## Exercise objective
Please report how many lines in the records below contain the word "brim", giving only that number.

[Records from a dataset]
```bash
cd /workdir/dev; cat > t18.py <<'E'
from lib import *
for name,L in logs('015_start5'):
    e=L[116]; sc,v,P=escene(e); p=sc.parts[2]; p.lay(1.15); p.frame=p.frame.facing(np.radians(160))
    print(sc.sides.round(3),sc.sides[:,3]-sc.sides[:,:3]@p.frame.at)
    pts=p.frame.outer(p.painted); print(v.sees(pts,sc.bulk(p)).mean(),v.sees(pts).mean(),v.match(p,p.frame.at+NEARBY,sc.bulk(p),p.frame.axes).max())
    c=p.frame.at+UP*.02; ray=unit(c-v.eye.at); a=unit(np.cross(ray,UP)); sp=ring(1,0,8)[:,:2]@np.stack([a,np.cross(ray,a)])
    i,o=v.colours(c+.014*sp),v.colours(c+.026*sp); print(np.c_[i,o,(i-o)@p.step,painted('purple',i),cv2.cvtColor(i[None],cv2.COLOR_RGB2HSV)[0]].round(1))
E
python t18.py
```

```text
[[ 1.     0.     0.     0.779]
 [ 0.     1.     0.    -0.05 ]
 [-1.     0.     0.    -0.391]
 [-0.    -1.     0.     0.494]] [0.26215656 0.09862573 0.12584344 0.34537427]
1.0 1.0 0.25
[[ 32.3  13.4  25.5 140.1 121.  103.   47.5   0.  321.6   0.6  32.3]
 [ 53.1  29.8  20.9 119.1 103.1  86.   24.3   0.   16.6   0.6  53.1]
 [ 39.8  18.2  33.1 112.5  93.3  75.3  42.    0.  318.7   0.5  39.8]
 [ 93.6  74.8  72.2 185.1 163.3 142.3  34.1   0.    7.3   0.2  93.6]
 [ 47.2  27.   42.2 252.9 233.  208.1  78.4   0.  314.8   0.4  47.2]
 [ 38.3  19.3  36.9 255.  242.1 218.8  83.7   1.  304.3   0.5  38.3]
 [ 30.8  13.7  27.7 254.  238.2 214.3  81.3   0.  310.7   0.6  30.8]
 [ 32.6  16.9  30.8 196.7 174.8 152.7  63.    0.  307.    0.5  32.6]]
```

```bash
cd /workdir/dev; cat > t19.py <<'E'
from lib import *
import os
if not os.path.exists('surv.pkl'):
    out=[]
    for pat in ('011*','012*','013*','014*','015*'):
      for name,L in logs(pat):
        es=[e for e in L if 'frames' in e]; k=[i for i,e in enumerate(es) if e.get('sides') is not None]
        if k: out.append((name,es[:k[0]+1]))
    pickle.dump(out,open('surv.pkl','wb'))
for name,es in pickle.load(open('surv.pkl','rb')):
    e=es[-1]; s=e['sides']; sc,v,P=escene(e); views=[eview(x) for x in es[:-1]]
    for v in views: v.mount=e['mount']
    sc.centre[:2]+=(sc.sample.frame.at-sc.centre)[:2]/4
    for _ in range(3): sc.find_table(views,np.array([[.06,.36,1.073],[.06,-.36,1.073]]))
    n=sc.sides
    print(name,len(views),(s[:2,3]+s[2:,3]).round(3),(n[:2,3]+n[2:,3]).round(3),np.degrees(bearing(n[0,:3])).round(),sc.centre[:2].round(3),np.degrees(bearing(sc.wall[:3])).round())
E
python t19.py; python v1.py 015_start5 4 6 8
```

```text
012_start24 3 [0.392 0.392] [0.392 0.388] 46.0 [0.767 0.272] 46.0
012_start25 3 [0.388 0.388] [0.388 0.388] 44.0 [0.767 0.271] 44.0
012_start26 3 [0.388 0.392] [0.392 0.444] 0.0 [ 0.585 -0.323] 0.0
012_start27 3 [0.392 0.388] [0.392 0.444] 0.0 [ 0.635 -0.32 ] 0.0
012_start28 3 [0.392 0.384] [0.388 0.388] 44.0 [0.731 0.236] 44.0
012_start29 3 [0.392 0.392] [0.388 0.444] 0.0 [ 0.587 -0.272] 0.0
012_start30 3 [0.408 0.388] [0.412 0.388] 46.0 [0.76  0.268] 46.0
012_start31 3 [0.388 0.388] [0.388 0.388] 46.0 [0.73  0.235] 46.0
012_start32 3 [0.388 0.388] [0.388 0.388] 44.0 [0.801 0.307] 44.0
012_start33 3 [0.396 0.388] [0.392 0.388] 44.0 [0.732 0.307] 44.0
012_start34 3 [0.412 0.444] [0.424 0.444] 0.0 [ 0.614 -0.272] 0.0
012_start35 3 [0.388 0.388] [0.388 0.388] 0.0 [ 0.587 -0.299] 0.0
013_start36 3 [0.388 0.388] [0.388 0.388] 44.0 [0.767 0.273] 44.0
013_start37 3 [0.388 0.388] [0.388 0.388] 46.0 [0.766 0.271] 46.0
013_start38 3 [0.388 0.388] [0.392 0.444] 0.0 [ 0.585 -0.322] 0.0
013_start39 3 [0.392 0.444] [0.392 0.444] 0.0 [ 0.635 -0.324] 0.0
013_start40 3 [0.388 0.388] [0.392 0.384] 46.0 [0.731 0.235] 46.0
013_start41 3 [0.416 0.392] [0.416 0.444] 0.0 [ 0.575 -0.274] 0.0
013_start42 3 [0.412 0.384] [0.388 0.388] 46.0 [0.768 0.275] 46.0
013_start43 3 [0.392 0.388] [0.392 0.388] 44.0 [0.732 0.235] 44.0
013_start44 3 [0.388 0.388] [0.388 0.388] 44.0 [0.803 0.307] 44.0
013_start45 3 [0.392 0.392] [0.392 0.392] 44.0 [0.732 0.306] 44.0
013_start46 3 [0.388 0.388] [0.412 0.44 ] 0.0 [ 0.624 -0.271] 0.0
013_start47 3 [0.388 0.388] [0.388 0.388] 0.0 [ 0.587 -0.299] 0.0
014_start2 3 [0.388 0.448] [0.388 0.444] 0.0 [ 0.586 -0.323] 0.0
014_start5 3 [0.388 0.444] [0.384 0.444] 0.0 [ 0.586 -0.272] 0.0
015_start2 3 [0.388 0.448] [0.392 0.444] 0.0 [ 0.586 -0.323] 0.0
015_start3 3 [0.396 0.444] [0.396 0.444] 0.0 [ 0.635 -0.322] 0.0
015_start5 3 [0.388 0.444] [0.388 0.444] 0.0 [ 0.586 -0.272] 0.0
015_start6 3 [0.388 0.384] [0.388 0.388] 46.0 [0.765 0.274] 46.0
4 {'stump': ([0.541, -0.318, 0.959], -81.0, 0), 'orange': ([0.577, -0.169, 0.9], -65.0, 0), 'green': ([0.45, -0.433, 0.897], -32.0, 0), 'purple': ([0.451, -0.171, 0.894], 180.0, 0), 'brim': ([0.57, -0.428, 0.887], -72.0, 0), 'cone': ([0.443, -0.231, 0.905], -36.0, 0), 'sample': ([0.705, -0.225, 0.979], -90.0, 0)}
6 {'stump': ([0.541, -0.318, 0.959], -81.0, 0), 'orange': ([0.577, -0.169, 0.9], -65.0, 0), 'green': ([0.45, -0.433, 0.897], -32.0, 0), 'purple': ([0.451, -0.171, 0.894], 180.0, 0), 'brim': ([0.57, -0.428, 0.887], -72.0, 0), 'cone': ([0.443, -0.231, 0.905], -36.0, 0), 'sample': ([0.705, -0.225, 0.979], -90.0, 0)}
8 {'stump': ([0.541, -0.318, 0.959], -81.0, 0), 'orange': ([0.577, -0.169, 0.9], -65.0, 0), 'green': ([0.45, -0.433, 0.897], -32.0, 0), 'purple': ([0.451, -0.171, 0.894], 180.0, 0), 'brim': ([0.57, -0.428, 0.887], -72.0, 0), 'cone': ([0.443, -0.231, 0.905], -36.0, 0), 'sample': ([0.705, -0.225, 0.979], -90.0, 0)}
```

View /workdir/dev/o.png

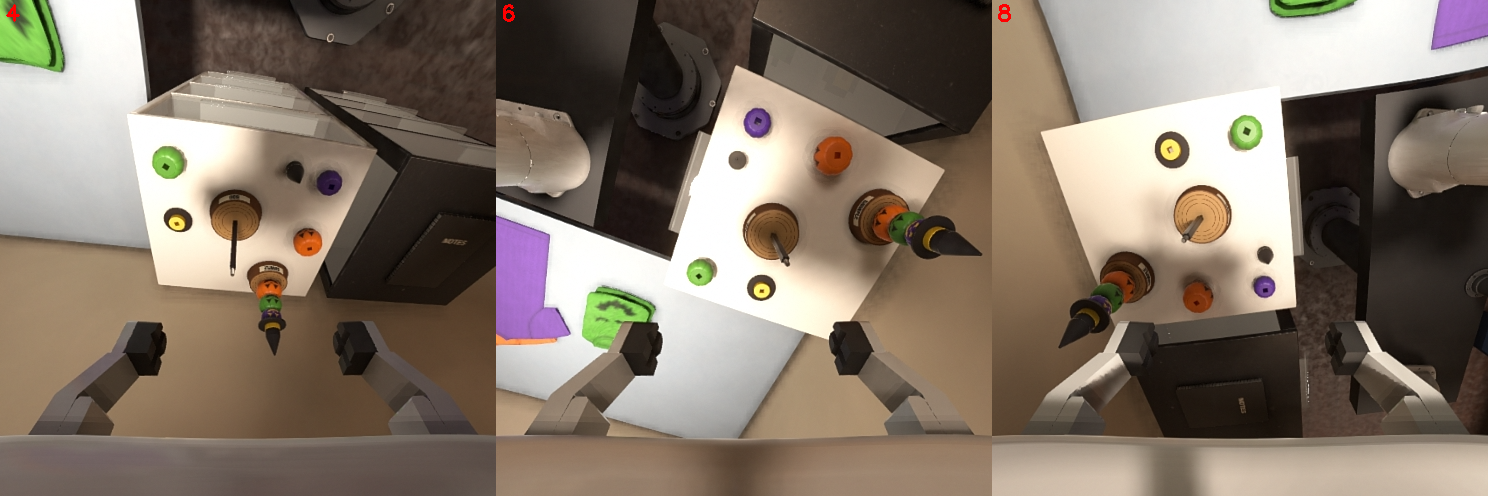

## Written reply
3